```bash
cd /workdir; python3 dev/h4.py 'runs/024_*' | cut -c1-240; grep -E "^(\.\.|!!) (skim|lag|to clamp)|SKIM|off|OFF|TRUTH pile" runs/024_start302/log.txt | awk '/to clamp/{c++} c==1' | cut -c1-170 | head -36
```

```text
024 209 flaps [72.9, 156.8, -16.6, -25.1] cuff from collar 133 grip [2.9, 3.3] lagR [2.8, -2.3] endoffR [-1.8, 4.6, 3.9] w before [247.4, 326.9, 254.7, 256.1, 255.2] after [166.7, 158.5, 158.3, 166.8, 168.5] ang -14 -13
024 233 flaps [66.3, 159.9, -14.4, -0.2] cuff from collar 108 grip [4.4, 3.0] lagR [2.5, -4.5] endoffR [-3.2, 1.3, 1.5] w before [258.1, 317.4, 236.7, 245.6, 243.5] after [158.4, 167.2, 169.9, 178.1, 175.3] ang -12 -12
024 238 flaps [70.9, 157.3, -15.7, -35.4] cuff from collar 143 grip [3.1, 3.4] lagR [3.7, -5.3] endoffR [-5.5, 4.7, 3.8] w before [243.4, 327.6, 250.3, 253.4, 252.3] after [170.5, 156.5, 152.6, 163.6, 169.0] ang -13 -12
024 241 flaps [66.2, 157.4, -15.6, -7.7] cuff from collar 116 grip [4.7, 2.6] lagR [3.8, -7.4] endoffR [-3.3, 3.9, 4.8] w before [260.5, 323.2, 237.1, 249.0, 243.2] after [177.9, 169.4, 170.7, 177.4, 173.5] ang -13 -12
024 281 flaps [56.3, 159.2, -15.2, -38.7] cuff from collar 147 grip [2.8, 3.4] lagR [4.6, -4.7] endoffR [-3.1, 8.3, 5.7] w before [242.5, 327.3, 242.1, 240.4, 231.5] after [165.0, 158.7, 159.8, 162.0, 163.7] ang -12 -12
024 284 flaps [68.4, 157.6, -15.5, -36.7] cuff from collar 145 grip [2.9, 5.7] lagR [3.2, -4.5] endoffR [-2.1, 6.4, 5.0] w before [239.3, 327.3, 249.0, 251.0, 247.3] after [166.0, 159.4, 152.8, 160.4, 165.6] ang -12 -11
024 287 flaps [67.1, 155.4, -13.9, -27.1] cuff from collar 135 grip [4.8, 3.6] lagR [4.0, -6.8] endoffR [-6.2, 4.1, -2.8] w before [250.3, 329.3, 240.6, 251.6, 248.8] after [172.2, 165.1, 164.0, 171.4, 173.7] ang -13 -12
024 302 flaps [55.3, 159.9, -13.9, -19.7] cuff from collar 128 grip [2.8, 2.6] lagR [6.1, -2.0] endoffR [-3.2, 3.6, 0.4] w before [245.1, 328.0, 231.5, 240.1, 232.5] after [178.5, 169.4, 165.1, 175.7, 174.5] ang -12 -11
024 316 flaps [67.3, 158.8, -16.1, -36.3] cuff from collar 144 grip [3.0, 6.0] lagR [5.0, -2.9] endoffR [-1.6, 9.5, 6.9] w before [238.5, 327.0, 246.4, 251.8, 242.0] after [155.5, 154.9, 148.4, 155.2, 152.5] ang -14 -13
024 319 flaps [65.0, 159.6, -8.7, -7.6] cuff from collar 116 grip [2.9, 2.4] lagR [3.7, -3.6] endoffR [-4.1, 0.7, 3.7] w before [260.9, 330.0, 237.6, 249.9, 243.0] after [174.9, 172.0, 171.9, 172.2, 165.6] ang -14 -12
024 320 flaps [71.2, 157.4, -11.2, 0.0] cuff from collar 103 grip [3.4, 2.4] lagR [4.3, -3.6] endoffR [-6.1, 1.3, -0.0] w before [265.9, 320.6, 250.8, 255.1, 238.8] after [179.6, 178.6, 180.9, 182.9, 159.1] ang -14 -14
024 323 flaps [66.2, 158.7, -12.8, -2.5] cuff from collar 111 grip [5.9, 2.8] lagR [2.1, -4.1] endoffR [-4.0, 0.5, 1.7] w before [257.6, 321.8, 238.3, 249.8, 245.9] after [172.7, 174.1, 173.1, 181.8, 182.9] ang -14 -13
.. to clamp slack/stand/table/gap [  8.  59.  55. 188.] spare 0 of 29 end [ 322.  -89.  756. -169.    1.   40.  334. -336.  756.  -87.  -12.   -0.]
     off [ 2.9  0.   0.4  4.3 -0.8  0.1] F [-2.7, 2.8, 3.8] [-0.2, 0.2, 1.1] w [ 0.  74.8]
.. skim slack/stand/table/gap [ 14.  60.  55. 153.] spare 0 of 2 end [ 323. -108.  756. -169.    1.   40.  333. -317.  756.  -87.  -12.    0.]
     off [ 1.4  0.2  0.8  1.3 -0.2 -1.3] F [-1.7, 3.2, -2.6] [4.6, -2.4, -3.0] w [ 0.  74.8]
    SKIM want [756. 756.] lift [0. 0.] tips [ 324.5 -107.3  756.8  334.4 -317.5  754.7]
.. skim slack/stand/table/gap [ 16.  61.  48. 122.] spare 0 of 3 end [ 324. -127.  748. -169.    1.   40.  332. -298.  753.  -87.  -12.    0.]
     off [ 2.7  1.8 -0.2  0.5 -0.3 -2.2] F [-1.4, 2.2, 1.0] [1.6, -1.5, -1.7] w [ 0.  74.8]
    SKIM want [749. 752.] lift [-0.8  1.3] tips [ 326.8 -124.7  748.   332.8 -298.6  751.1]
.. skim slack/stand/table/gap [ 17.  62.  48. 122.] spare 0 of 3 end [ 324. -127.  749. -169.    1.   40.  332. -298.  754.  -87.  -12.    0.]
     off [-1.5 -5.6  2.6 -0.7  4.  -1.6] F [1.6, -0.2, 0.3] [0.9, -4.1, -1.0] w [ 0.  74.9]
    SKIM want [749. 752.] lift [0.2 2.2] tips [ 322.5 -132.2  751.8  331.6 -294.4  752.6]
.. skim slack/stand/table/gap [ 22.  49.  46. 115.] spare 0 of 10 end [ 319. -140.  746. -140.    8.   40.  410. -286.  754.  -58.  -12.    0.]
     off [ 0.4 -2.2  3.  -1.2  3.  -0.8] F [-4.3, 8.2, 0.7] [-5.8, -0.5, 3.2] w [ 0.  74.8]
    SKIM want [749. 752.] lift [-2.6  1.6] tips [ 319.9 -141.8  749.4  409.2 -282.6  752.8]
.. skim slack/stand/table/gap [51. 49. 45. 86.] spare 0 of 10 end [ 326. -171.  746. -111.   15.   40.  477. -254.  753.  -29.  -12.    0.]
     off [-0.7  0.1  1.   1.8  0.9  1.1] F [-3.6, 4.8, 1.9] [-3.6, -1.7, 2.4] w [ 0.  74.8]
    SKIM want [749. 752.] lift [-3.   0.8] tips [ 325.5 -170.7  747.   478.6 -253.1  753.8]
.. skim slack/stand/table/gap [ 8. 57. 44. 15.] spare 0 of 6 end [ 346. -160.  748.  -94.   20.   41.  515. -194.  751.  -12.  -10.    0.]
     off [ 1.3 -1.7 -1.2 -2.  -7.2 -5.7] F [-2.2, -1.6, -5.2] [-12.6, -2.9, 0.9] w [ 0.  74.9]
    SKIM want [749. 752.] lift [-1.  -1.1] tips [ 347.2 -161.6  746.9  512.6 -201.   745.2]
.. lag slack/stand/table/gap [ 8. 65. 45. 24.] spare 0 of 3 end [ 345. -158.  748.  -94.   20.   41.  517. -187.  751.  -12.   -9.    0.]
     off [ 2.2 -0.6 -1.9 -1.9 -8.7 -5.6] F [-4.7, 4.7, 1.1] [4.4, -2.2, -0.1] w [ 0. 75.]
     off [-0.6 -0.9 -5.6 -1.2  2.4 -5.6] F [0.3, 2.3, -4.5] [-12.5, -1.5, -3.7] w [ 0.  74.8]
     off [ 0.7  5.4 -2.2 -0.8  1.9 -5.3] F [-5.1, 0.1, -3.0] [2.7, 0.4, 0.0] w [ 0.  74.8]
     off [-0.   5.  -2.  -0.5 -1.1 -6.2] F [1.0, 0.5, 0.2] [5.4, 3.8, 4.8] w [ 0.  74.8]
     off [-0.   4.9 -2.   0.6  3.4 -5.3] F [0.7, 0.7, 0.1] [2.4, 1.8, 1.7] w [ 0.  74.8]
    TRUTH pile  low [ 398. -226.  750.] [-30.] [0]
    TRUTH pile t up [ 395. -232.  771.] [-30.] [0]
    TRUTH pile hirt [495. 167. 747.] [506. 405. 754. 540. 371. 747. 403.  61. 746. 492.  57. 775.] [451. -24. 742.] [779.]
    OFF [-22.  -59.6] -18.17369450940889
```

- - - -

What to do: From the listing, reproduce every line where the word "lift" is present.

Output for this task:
    SKIM want [756. 756.] lift [0. 0.] tips [ 324.5 -107.3  756.8  334.4 -317.5  754.7]
    SKIM want [749. 752.] lift [-0.8  1.3] tips [ 326.8 -124.7  748.   332.8 -298.6  751.1]
    SKIM want [749. 752.] lift [0.2 2.2] tips [ 322.5 -132.2  751.8  331.6 -294.4  752.6]
    SKIM want [749. 752.] lift [-2.6  1.6] tips [ 319.9 -141.8  749.4  409.2 -282.6  752.8]
    SKIM want [749. 752.] lift [-3.   0.8] tips [ 325.5 -170.7  747.   478.6 -253.1  753.8]
    SKIM want [749. 752.] lift [-1.  -1.1] tips [ 347.2 -161.6  746.9  512.6 -201.   745.2]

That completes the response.